One man made thousands — possibly hundreds of thousands — of children sick. Many of them died and many will continue to die, because one man passed bad science off as legitimate.
In 1998 Andrew Wakefield published an article in the prestigious medical journal The Lancet, which found a link between the combined mumps, measles and rubella vaccine and autism. It was a lie but it took more than a decade for the journal to fully retract that paper. It has been thoroughly debunked but today some parents still refuse to vaccinate their children, and a large part of that fear is based on one scientist whose lie had the protection of the scientific academy for 10 years.
But what happens if false science had been held to be true by most scientists for decades, even centuries?
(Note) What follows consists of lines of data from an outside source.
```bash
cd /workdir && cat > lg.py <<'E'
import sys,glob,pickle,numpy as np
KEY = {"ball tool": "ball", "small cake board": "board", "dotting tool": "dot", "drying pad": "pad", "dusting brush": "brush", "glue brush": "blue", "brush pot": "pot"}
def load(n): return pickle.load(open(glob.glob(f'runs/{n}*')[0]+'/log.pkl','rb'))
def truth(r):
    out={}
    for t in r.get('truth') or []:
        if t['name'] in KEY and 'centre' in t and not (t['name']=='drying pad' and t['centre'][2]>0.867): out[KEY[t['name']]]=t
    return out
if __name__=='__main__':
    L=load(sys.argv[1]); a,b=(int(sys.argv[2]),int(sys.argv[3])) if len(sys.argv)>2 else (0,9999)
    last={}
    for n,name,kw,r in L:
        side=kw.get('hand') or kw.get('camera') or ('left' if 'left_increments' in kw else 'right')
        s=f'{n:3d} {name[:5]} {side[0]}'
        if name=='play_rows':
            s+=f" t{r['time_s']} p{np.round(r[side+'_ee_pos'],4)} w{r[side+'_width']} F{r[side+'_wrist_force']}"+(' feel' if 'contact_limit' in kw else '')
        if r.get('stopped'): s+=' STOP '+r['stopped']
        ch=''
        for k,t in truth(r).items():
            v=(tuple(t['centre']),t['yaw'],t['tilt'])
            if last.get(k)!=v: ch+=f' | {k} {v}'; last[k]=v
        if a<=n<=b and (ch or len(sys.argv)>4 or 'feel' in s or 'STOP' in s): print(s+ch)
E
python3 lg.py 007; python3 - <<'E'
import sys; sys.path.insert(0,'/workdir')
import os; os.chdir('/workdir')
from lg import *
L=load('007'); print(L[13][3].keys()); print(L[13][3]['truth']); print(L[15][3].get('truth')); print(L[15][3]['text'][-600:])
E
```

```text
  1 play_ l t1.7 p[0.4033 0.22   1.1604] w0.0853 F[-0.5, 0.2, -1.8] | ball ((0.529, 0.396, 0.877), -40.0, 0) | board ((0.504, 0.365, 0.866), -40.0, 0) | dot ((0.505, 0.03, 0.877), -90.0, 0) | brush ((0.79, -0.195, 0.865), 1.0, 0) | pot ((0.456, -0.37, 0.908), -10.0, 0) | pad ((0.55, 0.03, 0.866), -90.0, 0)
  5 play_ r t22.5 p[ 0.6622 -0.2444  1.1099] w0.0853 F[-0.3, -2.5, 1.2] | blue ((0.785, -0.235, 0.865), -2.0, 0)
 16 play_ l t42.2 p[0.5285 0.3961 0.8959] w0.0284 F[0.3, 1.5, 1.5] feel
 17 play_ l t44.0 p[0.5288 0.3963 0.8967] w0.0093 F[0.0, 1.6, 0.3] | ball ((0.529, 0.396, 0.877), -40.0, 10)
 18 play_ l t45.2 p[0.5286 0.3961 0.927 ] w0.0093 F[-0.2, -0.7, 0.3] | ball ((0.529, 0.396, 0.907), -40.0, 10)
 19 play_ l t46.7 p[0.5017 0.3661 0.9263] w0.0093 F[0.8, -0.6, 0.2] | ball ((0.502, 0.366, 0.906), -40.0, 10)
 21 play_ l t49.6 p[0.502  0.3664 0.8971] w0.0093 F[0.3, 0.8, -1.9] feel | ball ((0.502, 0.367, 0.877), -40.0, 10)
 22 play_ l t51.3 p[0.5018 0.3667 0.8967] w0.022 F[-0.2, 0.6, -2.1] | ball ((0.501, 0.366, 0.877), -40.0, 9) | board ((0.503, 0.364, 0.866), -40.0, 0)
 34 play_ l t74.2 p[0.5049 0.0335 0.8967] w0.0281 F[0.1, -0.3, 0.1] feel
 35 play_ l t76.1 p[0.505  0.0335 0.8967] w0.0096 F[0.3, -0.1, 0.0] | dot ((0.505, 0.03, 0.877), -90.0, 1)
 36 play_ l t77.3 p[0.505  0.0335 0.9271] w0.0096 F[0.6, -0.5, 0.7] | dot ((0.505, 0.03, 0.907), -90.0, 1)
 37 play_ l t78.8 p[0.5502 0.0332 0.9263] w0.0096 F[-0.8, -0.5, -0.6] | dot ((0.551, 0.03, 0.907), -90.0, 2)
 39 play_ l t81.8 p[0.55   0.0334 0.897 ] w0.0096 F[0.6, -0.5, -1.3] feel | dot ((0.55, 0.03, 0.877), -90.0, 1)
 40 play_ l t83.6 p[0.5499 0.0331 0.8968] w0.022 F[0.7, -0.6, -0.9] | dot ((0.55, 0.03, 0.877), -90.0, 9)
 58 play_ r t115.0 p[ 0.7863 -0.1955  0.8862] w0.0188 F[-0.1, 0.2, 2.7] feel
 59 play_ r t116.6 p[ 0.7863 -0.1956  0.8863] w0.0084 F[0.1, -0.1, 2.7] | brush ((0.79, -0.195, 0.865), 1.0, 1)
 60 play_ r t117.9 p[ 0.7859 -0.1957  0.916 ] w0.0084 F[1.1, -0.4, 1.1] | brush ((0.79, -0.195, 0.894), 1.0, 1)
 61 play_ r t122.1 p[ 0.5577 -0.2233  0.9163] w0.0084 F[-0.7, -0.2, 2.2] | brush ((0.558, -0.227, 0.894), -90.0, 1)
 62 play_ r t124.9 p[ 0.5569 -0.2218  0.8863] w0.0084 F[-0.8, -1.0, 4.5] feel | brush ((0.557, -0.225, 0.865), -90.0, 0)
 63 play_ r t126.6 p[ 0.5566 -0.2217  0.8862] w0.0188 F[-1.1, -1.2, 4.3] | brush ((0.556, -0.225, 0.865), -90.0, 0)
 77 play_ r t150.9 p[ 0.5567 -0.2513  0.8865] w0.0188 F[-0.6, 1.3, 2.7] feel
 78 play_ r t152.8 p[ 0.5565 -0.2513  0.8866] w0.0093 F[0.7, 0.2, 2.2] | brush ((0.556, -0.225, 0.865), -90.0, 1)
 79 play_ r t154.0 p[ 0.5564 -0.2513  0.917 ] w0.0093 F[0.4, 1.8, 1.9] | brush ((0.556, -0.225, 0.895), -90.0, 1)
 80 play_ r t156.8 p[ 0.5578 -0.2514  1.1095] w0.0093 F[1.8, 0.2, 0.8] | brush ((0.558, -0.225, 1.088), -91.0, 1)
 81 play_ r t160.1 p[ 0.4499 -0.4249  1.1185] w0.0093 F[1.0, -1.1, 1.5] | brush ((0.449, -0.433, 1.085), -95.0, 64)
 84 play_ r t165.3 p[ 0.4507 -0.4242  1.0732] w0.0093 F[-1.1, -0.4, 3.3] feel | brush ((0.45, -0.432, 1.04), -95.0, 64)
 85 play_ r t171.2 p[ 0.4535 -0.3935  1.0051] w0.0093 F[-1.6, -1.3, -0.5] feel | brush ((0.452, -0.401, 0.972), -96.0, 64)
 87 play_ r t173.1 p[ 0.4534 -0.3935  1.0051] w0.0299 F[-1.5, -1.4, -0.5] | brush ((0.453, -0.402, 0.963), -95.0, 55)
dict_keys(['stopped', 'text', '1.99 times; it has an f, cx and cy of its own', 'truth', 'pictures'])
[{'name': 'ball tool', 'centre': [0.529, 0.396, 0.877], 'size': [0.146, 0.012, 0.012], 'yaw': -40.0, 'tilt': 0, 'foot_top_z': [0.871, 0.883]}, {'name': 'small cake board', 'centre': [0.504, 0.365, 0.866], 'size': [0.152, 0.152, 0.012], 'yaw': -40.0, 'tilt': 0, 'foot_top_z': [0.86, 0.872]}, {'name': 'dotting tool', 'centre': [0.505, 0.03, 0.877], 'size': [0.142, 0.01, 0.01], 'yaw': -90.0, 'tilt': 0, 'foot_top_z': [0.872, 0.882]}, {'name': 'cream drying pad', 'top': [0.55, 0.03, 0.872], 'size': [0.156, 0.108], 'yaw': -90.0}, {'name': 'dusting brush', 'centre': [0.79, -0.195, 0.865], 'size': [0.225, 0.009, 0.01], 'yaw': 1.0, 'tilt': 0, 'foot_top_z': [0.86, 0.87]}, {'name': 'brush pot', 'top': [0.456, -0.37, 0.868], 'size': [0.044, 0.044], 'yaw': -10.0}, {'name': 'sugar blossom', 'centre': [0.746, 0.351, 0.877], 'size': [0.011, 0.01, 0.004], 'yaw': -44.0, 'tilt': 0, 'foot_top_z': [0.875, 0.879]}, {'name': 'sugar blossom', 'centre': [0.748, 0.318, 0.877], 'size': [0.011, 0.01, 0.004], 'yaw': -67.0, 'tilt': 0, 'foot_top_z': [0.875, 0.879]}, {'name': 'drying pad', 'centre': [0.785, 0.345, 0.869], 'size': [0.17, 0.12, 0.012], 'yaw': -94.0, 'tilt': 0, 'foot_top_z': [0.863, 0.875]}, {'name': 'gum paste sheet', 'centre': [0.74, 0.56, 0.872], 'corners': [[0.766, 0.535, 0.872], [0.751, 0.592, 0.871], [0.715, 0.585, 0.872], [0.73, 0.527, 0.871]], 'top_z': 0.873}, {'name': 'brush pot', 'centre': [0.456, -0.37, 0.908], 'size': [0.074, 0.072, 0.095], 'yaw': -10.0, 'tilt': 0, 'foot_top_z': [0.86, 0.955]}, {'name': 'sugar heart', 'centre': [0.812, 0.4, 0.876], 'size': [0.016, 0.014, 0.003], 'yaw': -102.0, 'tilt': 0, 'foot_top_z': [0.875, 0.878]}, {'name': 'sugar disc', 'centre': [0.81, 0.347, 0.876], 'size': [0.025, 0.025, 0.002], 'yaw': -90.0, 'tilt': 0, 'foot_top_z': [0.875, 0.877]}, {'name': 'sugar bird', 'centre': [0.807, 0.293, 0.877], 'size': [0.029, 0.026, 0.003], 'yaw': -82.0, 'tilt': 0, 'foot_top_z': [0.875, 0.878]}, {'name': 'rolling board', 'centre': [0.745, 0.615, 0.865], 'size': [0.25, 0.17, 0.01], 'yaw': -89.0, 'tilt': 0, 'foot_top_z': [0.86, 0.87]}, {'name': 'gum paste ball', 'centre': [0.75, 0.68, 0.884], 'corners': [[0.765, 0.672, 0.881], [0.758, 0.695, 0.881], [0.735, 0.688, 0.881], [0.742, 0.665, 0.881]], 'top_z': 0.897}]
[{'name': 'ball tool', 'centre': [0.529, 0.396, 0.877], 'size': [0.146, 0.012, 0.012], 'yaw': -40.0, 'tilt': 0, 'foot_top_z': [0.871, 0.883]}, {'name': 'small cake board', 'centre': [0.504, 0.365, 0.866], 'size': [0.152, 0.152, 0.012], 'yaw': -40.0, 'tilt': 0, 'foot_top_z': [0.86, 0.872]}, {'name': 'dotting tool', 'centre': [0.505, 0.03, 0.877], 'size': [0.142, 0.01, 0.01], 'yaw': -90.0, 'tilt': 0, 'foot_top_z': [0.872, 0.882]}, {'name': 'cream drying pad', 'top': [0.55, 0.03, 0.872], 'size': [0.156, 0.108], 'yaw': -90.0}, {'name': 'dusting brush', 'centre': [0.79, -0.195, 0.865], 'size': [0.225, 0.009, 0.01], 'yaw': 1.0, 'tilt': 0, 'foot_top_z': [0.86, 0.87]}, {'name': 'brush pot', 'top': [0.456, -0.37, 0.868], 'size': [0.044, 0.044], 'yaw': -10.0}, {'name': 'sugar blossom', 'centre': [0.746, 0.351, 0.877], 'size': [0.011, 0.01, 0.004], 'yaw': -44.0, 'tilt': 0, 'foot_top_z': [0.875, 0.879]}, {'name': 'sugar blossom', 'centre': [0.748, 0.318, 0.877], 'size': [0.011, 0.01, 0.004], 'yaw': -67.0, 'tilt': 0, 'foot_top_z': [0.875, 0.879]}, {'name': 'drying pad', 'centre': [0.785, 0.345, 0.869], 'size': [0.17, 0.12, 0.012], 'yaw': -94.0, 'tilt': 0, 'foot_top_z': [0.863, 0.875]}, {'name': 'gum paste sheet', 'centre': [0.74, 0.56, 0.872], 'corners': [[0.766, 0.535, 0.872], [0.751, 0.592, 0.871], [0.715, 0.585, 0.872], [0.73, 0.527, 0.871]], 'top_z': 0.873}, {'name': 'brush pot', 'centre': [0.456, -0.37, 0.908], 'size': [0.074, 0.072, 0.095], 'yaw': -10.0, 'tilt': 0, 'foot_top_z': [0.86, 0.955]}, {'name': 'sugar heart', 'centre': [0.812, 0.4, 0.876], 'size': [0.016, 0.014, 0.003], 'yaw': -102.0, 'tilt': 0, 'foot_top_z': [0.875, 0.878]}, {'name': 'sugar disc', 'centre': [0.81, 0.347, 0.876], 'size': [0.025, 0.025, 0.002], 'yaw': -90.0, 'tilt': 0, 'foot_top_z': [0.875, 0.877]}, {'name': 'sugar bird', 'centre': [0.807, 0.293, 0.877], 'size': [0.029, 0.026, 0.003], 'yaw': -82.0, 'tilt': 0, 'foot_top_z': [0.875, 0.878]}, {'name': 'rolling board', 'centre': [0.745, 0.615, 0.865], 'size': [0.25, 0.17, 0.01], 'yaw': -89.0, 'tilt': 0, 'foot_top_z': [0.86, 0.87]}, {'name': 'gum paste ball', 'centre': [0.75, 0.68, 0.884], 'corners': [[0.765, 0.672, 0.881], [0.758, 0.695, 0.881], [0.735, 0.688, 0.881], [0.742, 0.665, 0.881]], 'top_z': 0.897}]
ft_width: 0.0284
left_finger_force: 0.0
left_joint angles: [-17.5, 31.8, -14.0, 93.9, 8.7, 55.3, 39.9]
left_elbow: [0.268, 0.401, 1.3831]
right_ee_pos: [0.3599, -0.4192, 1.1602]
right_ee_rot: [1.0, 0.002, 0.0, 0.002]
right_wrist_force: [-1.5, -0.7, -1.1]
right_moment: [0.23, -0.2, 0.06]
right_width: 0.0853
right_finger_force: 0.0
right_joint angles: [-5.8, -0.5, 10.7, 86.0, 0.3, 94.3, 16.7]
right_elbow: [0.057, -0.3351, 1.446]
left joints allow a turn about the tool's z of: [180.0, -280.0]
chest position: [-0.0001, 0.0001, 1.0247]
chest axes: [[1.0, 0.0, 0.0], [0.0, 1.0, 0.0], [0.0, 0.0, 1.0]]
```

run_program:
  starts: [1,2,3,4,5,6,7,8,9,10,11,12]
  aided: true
Scientific racism is not new. These days, we refer to it as a pseudoscience — a convenient way to paint as crackpots those who use science to justify (usually their) racial superiority.
The label of pseudoscience, mostly reserved for tinfoil-hat wearers worrying that they might fall off the edge of the flat Earth, allows us to pretend that race science wasn’t mainstream, that Western science didn’t throw funds and time and expertise into defining races, that scientists didn’t use “empirical methods” to show that different races came with different characteristics, some of which had more value than others.
But science has a lot to answer for about race. It was and continues to be the barracks behind which racist beliefs fester. It also helped to build the walls in the first place.
For the rest of the article, visit the Mail & Guardian.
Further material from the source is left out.